Okay so I need SERIOUS help with portfolios.

I got interviews coming up for BA courses in Animation (the first one takes place in a few weeks) and I have absolutely no idea how to lay things out and where to start (I already have some drawings which I'd like to include, so dw, I'm not gonna be starting completely from scratch).

I've tried to do research on this topic to no avail, so here are some of my questions:

-Apparently they're looking for sketchbooks which show planning and development, but what if I don't have a sketchbook like this? All of the drawings I've done haven't had any planning beforehand

-In said sketchbook, what should be included? All of my drawings have either been done digitally (which I'm planning to place on a USB drive in a powerpoint accompanied by writing for each piece) or on separate pieces of A3 paper. Would this sketchbook just be full of smaller, more experimental drawings such as hands, small objects, anatomy etc...?

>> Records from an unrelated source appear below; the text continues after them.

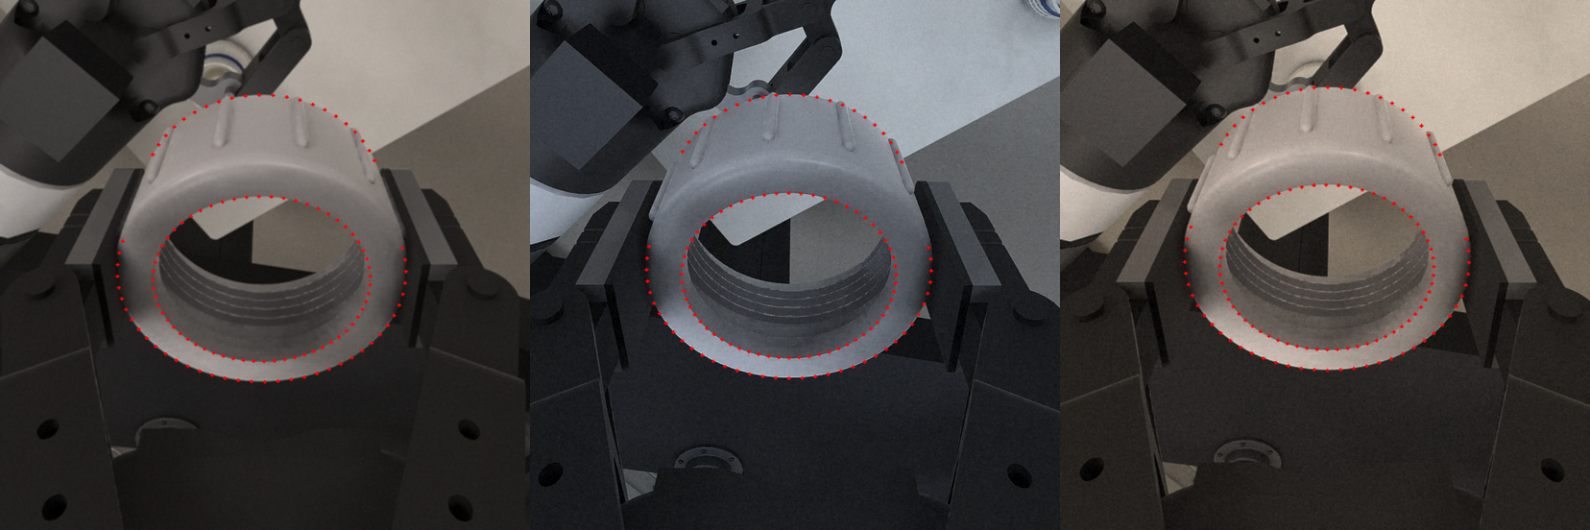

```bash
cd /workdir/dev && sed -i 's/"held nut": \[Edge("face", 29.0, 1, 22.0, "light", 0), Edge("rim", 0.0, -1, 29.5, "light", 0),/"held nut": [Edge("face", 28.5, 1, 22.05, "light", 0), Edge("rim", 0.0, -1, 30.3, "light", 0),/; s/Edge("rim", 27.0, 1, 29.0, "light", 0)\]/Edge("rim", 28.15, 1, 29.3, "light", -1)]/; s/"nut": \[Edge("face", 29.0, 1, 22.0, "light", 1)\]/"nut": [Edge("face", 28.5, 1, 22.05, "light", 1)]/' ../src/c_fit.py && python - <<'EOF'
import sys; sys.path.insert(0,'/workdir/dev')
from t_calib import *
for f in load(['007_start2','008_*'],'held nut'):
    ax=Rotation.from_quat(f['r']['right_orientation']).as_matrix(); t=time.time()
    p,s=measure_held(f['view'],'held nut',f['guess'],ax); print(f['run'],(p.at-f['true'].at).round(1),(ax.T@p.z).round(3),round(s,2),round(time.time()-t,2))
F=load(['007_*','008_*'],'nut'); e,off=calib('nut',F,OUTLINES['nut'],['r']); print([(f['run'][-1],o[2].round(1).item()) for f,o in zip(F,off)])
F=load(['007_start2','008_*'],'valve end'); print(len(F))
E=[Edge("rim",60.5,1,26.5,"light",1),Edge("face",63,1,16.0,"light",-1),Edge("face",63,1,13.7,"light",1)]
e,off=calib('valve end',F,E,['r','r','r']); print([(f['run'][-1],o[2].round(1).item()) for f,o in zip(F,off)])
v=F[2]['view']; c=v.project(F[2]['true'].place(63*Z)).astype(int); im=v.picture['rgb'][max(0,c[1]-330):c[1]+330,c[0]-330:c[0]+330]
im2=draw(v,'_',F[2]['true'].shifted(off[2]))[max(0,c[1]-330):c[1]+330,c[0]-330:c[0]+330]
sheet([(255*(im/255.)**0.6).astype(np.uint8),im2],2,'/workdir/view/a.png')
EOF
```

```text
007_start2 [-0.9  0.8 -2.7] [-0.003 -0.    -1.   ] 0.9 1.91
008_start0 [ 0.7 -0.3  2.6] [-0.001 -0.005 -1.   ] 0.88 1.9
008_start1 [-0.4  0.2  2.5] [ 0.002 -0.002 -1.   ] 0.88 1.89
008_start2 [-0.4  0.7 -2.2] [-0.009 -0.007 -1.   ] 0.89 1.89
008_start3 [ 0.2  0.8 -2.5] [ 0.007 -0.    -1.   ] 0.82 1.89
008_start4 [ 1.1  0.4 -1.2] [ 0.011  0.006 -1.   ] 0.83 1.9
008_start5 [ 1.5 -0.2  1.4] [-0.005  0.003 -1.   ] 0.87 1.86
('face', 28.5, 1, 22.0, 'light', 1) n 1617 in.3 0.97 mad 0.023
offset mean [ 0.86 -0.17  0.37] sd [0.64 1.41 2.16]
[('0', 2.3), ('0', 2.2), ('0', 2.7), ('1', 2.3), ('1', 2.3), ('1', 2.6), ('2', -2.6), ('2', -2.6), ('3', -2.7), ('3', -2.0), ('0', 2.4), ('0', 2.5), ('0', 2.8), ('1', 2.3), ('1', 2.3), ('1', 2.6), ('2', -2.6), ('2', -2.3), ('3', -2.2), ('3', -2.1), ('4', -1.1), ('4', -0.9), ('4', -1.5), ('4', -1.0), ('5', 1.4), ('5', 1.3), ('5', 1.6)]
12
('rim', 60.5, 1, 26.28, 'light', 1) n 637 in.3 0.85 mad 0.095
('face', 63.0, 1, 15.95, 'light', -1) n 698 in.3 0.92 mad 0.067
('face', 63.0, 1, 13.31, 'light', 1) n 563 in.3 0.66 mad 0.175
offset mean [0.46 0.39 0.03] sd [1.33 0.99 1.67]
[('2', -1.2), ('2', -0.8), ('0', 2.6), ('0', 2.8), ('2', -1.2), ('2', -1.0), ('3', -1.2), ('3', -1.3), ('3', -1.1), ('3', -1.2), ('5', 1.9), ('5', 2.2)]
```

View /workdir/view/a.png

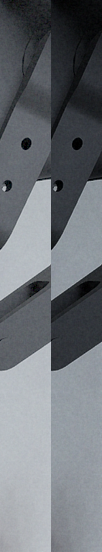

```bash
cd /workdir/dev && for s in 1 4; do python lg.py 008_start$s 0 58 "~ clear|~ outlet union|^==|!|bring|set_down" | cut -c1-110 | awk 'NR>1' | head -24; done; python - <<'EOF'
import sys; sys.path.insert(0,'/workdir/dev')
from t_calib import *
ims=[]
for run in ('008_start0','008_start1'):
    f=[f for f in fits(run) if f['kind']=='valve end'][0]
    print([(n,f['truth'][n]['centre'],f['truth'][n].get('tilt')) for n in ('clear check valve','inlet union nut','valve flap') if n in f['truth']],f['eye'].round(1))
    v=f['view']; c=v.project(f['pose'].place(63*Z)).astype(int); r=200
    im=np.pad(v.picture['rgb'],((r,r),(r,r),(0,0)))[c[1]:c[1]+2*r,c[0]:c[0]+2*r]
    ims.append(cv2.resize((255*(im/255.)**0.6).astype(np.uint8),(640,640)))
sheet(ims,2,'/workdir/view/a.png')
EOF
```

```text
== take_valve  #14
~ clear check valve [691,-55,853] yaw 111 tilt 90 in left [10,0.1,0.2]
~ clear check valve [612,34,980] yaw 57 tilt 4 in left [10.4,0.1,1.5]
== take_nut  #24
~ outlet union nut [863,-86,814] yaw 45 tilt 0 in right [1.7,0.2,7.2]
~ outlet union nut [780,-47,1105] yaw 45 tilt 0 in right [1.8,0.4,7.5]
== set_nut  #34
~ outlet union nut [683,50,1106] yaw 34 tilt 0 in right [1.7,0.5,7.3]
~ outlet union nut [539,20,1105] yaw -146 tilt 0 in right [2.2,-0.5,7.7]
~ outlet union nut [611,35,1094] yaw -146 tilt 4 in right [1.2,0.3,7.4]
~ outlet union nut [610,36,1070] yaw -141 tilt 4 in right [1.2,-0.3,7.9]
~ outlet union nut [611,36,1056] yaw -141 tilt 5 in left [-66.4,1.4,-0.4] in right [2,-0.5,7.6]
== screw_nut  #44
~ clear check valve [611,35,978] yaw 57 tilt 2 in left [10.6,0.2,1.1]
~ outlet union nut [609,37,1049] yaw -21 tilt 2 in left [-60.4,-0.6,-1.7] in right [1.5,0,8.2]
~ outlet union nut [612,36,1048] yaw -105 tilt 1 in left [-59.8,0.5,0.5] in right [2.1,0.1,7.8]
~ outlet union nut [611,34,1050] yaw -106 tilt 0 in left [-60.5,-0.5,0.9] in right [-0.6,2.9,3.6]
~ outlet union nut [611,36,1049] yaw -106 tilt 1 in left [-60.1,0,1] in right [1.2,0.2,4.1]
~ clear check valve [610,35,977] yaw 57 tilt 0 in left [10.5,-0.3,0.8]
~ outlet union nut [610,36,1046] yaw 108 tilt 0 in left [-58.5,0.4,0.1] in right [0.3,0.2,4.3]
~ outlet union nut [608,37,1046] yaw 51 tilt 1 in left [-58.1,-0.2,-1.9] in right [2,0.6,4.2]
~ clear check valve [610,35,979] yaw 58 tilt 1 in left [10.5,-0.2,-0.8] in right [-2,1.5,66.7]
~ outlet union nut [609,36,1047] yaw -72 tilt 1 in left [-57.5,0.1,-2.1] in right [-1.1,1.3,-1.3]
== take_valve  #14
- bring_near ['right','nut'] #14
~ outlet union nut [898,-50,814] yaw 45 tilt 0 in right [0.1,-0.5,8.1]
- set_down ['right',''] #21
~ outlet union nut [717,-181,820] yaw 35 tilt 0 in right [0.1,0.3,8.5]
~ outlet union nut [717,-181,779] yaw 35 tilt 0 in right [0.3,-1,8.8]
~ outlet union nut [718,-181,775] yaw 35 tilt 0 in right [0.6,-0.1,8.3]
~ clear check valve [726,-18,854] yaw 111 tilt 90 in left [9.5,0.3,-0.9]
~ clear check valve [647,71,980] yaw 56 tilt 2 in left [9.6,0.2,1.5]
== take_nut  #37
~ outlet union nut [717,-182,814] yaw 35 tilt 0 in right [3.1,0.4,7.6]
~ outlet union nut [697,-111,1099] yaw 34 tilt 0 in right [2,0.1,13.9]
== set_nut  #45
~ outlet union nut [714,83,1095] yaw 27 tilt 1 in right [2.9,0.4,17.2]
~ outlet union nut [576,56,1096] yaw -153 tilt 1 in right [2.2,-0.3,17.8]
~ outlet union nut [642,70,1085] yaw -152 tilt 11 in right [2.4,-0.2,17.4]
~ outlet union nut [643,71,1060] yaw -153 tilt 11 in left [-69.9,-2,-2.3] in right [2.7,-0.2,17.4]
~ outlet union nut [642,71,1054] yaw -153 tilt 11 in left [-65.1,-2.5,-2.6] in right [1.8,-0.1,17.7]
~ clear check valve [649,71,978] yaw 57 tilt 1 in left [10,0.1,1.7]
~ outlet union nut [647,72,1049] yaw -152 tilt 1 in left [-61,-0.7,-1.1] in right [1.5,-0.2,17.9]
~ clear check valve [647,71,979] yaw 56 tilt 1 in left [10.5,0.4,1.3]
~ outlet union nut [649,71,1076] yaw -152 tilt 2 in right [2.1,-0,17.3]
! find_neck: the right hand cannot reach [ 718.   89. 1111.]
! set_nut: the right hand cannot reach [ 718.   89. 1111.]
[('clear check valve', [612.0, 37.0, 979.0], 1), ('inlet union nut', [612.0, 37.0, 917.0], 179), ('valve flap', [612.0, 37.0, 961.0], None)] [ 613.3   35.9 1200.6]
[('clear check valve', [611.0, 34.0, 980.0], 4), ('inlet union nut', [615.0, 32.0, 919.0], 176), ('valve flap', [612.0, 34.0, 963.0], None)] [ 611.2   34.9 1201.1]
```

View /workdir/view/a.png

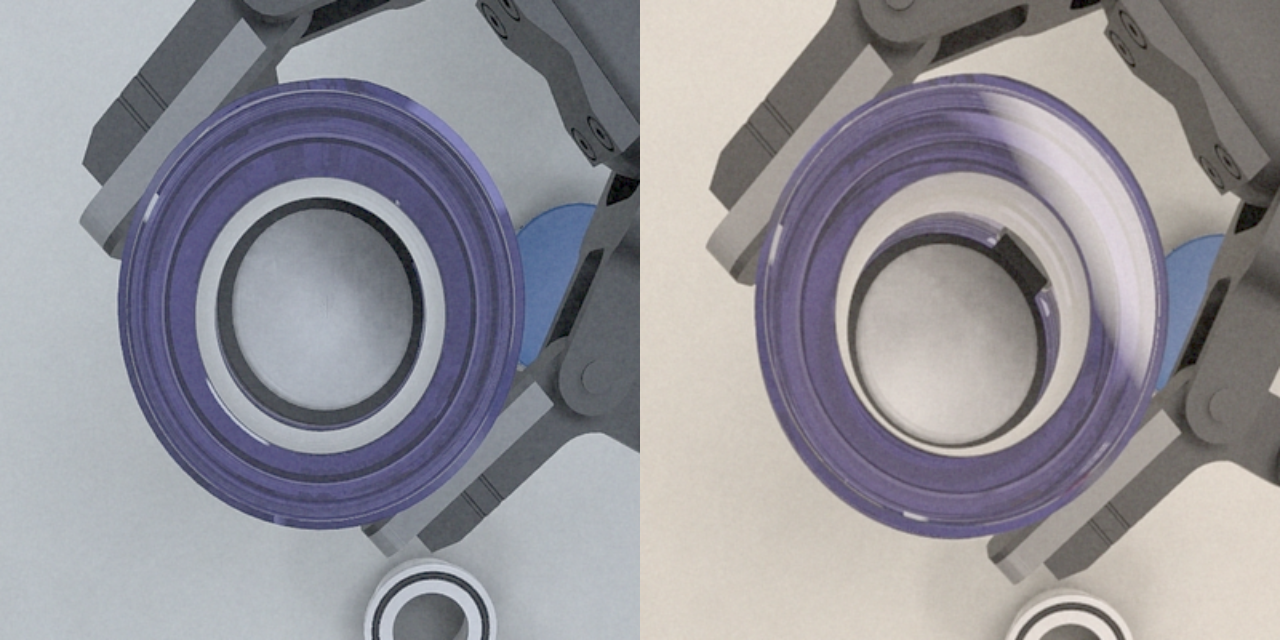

-The main questions of mine is how would it all be ideally laid out? The only examples i've found are just of sketchbooks full of drawings and paintings, not actual examples of portfolios. How would these aforementioned A3 drawings of mine be presented?

Am I overthinking this?

I really don't want to mess this up, thank you in advance :smile:
I’m also applying for BA courses in animation this year - lots of luck! I’m not an expert but hopefully I can help as my lecturers have provided a lot of support and information and I’ve got my portfolio basically sorted (knock wood)

With sketchbooks that show planning and development, they’re usually referring to the sketchbooks most people complete on art courses. If you aren’t doing one or don’t have sketchbooks like that, I’d suggest maybe doing a few drawings where you just roughly plan out ideas beforehand, eg thumbnails, mindmaps, maybe contextual research (artist inspiration). Doesn’t have to be huge but shows lecturers that you can plan which is a big thing in the animation industry.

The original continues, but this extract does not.